金牌一出,頃刻間光芒大放,耀眼的金光刺的中年人不由得橫手擋在了眼前,透過指縫,中年人終於看清了金牌上雕鐫的兩個大字:使者!下方還雕鐫著兩個小字:丹閣。
中年人心中頓時大駭,他怎麽也沒想到眼前這個神秘的黑袍人竟然持有象征丹閣使者的牌子,而且還是金牌。他如果沒記錯的話,他記得丹閣有兩種使者牌子,一個是藍色使者牌,藍色使者牌是由丹閣的九大長老發布的,持牌者象征著丹閣的長老,可以自由調動丹閣在外的勢力。

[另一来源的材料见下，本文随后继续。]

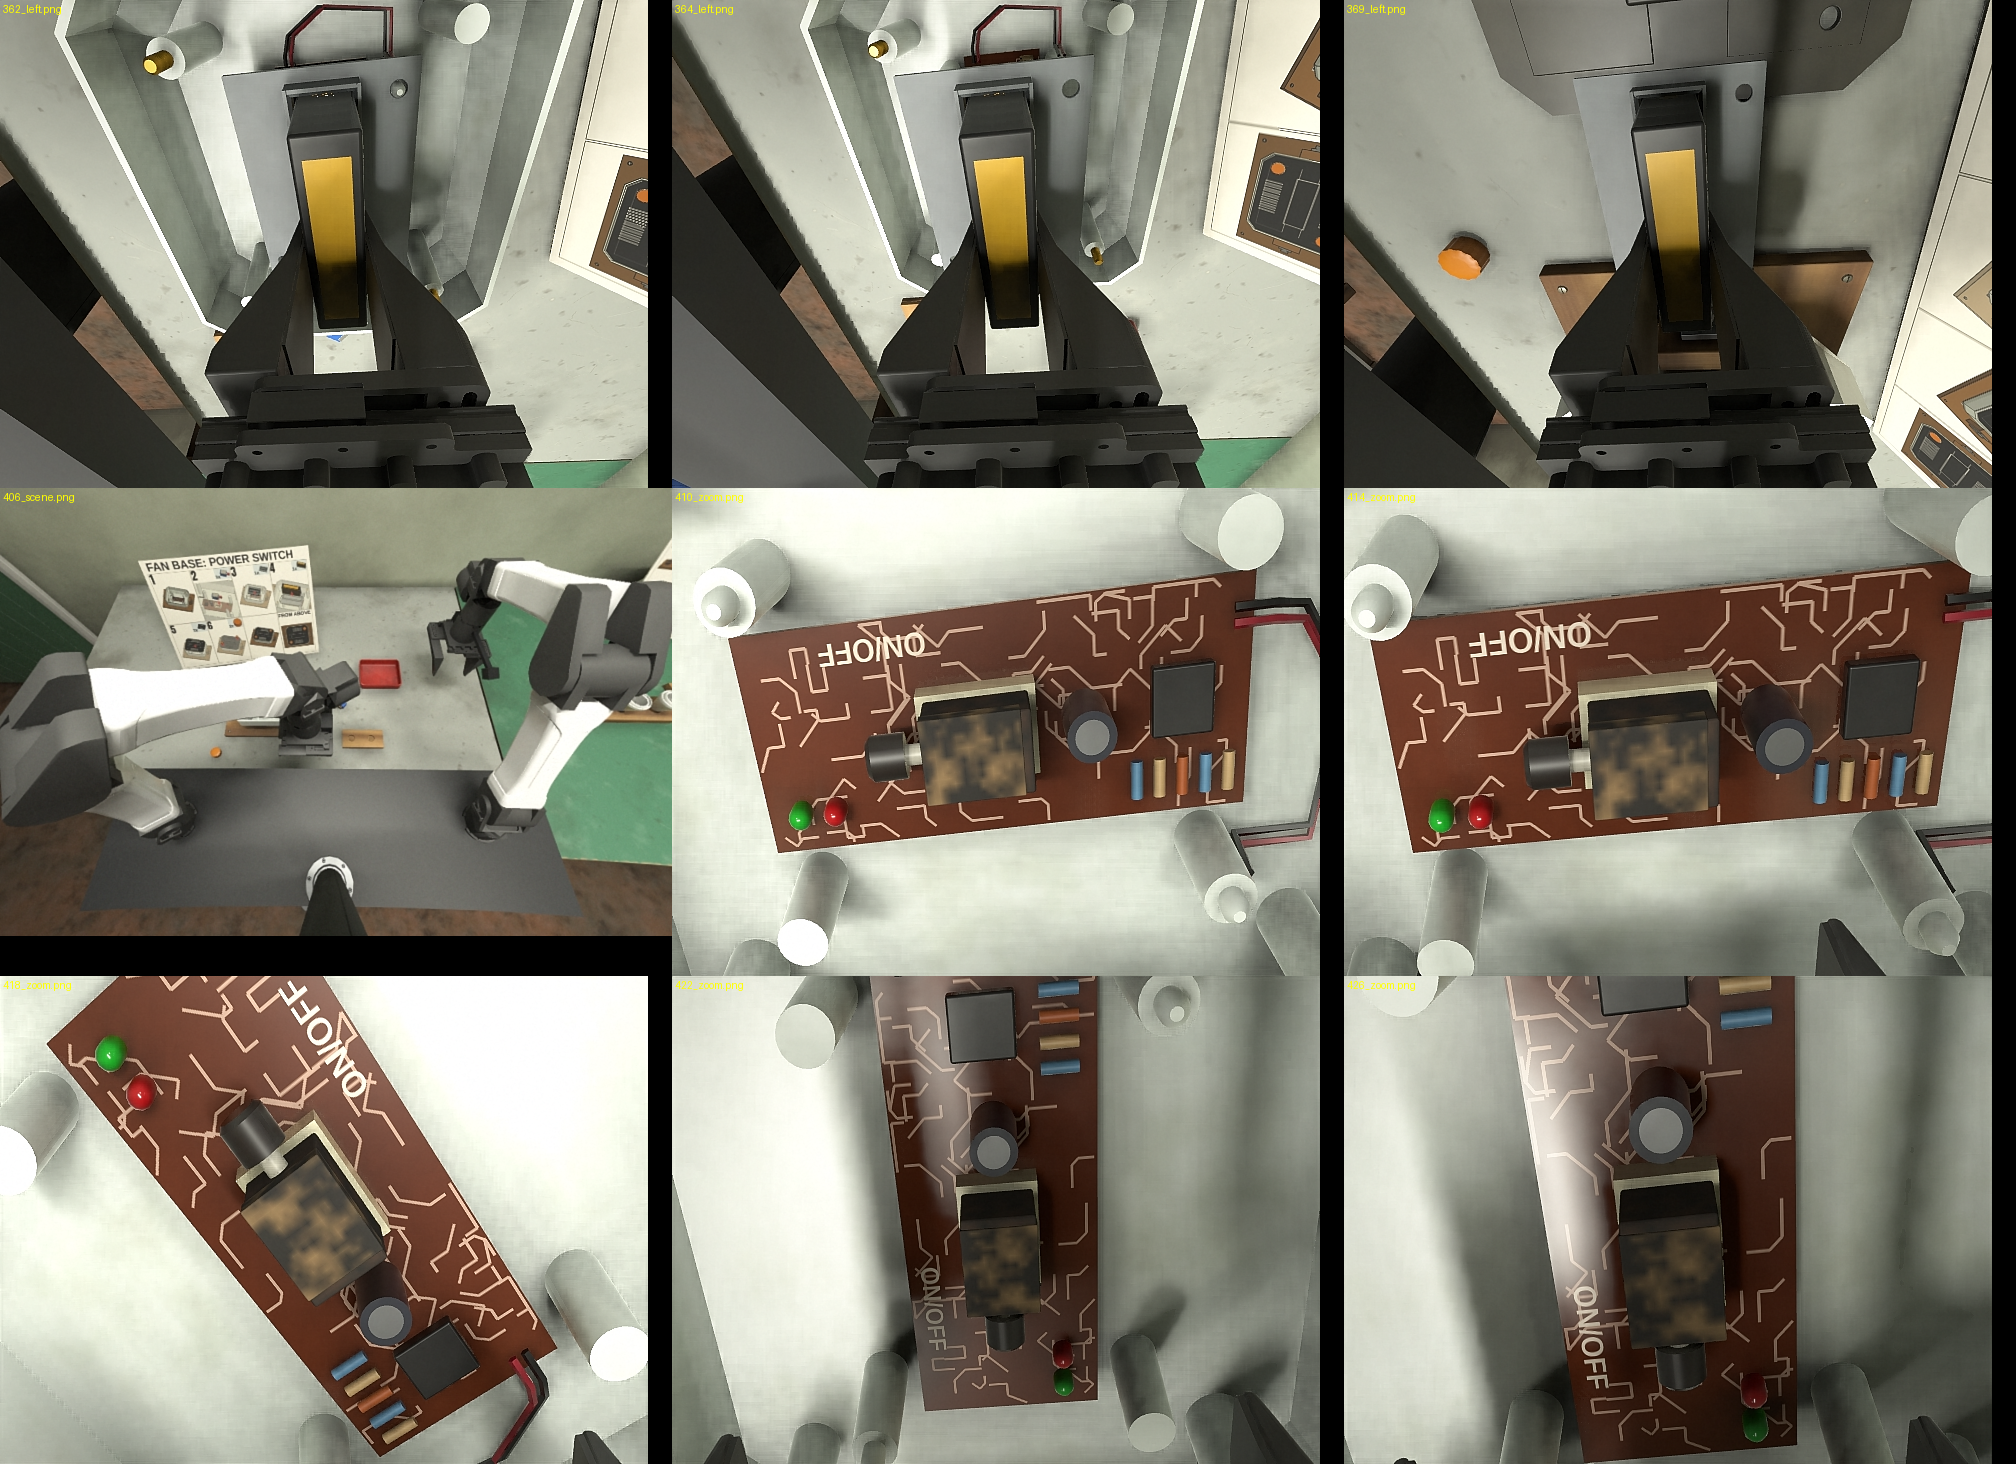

當然,最厲害的丹閣使者牌還是金色使者牌,藍色使者牌隻是象征長老,而金色使者牌則是象征丹閣的兩位閣主!金色使者牌由丹閣的閣主親自發布,丹閣之人見牌者就如見到閣主本人,持牌者不僅可以任意調動丹閣的勢力,而且任意斬殺低於長老的丹閣之人,可以自由進入丹閣總部,不受限製。
淩凡拿出金色使者牌,當真是讓中年人大吃一驚。
其實淩凡並不想拿出這個象征丹閣的使者之牌的,隻是他看得出來,中年人之所以把黑皮衣和雨霧罩給穀梵天,完全是因為懼怕穀梵天、他懼怕穀梵天的原因不外乎兩點,一是穀梵天實力很強,二是穀梵天的背景很強大。
淩凡自忖實力不比穀梵天弱,問題肯定是出在背景上,他從中年人的表情就看出來了,穀梵天肯定是大宗們的人。
所以淩凡才會把金牌拿出來,在這種情況下,講道理是沒用的,他也不想主動動手,因此也隻有靠身份才能震懾住人了。
“丹•••丹閣的金色使者牌,傳聞中象征兩位閣主的牌子•••”中年人驚駭的聲音都震顫起來,他擦了擦額頭不停往外冒的冷汗,他今天真是倒了八輩子黴了,本以為穀梵天已經是大瘟神,卻沒想到,還有一尊更大的瘟神也在這裏。